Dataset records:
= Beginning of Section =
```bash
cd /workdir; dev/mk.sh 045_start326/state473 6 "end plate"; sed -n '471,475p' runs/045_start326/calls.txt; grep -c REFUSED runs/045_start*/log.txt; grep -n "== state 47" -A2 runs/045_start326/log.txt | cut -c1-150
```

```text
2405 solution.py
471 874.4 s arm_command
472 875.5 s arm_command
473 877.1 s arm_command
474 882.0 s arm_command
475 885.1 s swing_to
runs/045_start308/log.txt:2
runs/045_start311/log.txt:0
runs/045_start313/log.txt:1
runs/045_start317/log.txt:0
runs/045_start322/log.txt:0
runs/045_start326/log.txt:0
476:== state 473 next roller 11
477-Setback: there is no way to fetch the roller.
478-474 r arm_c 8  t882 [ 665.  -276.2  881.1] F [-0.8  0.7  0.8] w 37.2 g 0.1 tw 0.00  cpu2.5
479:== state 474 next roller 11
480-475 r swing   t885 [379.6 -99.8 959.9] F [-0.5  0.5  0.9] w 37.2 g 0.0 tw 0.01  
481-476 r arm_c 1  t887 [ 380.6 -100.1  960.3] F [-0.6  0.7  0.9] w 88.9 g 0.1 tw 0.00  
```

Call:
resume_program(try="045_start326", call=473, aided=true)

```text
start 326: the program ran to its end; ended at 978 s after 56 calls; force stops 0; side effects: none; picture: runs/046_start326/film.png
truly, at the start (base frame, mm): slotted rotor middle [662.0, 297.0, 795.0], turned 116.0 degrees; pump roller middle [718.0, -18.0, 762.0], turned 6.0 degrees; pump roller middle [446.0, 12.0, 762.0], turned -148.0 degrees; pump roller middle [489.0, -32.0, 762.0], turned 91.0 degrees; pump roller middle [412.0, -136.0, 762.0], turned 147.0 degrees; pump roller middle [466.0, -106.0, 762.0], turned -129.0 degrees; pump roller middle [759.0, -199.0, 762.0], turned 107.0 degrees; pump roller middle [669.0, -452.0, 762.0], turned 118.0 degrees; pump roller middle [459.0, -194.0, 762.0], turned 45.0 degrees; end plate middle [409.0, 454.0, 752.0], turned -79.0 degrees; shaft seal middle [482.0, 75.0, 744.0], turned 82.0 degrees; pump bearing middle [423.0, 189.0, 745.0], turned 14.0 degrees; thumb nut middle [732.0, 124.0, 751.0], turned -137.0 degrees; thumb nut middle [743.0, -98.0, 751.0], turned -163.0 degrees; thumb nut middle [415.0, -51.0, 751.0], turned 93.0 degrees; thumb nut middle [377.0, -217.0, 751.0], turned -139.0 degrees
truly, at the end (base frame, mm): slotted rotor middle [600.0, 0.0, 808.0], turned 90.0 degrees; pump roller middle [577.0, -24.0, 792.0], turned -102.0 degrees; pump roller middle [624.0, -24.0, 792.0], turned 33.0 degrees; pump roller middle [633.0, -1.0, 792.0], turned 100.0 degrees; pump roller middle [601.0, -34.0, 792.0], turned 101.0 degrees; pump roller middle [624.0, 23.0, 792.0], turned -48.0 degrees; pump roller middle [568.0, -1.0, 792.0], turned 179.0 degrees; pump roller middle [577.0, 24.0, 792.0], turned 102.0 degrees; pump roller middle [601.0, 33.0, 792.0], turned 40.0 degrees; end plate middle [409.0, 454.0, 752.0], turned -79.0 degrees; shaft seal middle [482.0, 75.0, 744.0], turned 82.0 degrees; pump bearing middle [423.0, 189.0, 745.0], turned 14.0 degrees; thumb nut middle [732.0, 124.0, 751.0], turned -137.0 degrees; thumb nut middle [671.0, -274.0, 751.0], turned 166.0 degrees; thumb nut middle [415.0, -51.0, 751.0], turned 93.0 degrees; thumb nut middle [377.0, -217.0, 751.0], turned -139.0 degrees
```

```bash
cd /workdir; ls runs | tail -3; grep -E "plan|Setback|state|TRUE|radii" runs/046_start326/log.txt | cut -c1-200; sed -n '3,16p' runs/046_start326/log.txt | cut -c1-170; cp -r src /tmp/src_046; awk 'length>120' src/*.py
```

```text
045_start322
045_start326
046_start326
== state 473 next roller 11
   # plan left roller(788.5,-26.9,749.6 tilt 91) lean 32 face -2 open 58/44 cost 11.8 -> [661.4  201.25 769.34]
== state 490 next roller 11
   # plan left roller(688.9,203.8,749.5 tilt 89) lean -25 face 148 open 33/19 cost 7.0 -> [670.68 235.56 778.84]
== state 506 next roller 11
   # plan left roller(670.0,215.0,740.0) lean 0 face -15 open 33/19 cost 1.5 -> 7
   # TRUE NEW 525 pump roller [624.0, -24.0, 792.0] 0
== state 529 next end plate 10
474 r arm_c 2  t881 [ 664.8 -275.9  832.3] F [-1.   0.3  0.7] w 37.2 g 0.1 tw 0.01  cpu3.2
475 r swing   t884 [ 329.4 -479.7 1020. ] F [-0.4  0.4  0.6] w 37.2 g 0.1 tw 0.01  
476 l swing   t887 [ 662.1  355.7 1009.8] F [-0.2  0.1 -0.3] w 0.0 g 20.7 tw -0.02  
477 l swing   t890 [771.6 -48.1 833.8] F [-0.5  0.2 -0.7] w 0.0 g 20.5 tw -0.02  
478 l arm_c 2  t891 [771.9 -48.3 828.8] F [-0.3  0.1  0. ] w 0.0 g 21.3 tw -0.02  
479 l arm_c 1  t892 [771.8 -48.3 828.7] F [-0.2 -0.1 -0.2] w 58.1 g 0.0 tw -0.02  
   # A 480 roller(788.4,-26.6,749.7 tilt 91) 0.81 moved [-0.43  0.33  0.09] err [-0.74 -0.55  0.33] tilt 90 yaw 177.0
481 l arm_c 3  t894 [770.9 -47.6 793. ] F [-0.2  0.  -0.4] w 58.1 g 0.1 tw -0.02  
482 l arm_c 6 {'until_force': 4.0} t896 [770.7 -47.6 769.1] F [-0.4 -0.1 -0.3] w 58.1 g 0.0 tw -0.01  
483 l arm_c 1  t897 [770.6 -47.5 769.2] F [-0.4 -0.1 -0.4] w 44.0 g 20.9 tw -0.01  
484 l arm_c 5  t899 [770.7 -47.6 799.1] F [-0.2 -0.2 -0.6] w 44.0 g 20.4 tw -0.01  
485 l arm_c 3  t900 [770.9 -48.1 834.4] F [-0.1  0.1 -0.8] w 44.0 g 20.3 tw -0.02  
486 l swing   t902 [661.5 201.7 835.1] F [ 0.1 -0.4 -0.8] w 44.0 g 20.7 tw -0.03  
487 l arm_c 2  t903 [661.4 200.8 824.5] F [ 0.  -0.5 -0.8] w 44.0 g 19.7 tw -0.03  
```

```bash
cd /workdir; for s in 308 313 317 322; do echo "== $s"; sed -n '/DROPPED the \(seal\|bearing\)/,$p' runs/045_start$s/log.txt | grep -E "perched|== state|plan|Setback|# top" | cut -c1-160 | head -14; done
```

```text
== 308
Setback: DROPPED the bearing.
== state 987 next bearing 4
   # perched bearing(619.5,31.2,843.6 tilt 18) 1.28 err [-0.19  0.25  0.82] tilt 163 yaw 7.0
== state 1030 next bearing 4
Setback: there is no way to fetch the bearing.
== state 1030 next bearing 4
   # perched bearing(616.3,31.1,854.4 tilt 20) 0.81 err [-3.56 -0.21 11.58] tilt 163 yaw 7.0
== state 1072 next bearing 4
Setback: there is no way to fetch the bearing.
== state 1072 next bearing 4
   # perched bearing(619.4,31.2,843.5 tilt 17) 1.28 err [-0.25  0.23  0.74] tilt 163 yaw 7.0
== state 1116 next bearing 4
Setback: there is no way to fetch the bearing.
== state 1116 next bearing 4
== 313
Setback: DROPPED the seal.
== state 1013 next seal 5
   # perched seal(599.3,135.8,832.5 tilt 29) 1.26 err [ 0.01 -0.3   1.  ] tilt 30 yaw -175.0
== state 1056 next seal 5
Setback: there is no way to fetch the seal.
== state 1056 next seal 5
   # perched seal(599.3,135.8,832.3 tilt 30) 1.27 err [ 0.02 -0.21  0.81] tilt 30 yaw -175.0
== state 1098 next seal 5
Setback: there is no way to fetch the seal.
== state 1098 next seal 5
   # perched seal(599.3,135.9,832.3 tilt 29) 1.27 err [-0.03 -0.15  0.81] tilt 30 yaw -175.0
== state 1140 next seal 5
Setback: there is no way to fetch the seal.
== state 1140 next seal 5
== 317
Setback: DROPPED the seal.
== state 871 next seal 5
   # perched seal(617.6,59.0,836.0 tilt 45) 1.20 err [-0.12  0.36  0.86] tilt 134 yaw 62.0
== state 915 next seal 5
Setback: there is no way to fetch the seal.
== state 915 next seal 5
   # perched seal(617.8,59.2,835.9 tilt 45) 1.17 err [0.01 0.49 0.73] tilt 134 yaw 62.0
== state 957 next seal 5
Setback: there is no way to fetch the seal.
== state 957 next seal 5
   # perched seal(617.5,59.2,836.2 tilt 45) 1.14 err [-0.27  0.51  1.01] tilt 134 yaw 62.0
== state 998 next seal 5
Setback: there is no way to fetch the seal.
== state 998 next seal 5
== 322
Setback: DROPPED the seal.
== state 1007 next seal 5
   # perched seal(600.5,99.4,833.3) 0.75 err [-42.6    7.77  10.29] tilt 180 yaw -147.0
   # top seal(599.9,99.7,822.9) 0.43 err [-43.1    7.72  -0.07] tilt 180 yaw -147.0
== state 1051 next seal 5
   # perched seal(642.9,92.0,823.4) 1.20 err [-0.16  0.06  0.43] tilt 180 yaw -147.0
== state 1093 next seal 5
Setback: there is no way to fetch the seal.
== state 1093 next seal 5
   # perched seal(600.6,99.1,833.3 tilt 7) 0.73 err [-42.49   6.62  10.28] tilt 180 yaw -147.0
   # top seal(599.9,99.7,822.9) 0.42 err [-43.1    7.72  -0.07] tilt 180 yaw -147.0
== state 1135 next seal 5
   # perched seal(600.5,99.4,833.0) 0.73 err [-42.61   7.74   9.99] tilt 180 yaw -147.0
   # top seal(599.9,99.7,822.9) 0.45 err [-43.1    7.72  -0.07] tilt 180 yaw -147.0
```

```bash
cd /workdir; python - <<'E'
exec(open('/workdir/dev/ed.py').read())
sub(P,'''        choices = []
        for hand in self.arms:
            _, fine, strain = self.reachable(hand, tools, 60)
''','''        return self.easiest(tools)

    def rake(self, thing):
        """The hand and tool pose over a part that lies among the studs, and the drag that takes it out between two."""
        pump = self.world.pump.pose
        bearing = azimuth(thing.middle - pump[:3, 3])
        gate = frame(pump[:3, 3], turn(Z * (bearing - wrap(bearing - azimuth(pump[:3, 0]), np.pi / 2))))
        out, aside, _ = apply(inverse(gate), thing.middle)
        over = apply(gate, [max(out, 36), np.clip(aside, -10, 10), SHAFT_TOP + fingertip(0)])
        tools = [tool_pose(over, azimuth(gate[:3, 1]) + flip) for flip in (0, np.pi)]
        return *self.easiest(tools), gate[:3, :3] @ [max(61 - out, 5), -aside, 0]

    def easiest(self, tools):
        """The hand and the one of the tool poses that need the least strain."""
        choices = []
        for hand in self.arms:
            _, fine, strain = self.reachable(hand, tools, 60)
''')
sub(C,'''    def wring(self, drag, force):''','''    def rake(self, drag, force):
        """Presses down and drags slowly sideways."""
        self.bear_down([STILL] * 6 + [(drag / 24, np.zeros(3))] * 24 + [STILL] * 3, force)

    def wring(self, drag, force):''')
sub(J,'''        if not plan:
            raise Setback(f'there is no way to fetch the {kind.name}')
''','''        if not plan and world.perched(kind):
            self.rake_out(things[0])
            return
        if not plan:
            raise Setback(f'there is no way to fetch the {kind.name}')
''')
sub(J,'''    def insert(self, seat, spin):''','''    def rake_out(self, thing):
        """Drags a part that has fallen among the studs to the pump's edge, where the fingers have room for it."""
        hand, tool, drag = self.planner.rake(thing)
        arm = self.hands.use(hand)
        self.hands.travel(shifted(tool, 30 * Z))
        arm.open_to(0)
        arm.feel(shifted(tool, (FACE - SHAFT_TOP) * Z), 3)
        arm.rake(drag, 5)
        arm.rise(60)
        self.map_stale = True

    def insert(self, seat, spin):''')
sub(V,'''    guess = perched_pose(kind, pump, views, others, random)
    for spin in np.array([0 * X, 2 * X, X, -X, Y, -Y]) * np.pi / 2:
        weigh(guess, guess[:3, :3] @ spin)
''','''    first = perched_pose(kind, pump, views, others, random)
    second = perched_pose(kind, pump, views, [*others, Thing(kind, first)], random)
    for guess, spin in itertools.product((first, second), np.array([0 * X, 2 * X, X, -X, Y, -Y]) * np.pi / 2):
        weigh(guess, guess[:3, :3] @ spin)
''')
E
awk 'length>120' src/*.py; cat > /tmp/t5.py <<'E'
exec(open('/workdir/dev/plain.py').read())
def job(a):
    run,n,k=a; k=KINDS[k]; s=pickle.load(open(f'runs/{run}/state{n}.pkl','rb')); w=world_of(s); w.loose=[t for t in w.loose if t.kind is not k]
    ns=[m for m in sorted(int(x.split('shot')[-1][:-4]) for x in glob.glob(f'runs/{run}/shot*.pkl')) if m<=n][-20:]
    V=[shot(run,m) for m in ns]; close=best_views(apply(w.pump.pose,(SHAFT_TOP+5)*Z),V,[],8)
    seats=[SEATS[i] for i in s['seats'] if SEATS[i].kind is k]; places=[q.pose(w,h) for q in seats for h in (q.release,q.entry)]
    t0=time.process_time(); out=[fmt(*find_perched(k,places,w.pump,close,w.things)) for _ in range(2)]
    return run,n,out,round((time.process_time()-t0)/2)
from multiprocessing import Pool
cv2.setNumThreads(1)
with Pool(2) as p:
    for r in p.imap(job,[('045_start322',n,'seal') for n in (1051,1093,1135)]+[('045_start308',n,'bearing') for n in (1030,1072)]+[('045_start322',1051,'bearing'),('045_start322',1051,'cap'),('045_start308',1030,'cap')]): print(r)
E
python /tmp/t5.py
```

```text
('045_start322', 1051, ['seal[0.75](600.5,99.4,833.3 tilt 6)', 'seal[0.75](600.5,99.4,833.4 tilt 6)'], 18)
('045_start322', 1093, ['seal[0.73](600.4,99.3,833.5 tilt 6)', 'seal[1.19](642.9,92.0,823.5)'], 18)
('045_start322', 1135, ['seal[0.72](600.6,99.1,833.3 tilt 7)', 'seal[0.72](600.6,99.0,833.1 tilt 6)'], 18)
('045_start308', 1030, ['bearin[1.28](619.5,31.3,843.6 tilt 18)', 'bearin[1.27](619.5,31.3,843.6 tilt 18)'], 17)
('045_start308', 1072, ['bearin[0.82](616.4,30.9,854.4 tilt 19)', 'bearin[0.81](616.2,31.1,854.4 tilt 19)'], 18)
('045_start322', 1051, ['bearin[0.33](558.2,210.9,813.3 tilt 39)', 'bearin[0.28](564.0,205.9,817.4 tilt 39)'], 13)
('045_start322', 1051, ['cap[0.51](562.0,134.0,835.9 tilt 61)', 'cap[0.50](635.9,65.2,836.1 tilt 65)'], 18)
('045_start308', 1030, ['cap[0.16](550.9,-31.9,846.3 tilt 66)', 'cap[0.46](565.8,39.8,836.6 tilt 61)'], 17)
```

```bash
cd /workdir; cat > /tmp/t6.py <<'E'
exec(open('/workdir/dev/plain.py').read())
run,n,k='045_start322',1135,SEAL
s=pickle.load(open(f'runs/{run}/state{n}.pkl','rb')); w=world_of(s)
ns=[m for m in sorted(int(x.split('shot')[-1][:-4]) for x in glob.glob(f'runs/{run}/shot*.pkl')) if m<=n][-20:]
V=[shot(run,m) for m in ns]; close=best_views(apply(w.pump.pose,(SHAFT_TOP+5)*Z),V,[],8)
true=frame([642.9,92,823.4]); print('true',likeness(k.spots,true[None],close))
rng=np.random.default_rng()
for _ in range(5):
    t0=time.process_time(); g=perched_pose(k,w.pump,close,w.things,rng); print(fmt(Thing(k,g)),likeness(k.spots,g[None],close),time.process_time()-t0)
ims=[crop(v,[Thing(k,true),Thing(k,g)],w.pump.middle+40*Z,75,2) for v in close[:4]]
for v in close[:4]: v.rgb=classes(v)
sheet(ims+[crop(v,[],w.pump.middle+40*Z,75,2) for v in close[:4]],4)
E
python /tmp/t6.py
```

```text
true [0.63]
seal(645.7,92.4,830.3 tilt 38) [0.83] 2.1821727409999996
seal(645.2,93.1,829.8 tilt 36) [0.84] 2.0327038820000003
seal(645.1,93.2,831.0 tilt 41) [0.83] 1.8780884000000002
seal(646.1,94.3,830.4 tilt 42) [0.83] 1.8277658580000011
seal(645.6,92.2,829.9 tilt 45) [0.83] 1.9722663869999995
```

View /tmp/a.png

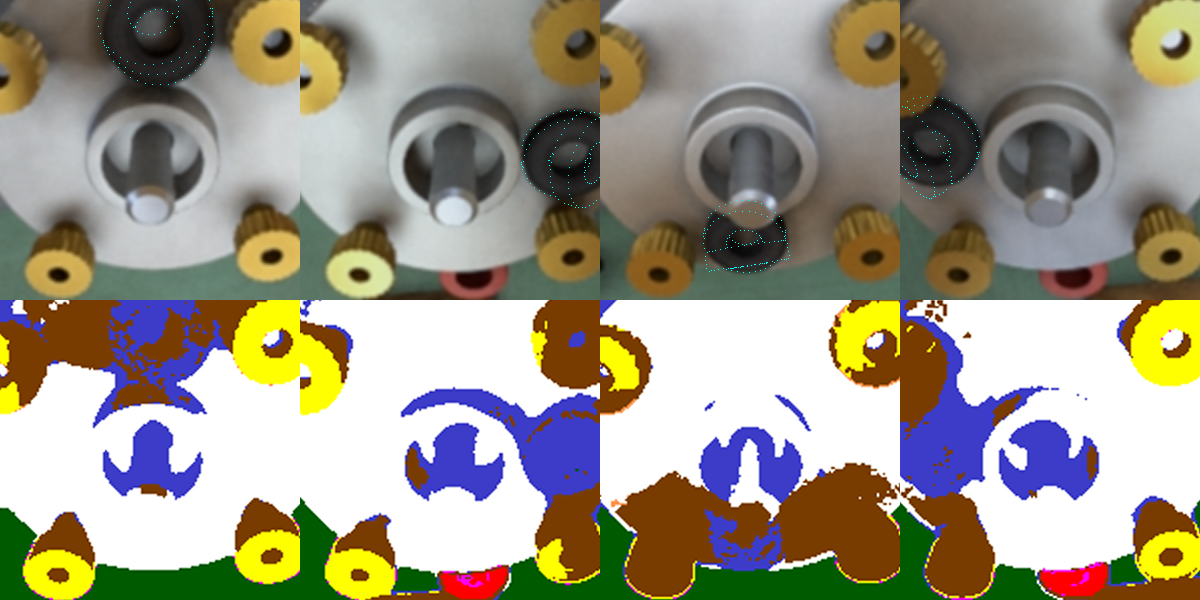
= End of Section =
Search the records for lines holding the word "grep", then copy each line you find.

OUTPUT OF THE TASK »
cd /workdir; dev/mk.sh 045_start326/state473 6 "end plate"; sed -n '471,475p' runs/045_start326/calls.txt; grep -c REFUSED runs/045_start*/log.txt; grep -n "== state 47" -A2 runs/045_start326/log.txt | cut -c1-150
cd /workdir; ls runs | tail -3; grep -E "plan|Setback|state|TRUE|radii" runs/046_start326/log.txt | cut -c1-200; sed -n '3,16p' runs/046_start326/log.txt | cut -c1-170; cp -r src /tmp/src_046; awk 'length>120' src/*.py
cd /workdir; for s in 308 313 317 322; do echo "== $s"; sed -n '/DROPPED the \(seal\|bearing\)/,$p' runs/045_start$s/log.txt | grep -E "perched|== state|plan|Setback|# top" | cut -c1-160 | head -14; done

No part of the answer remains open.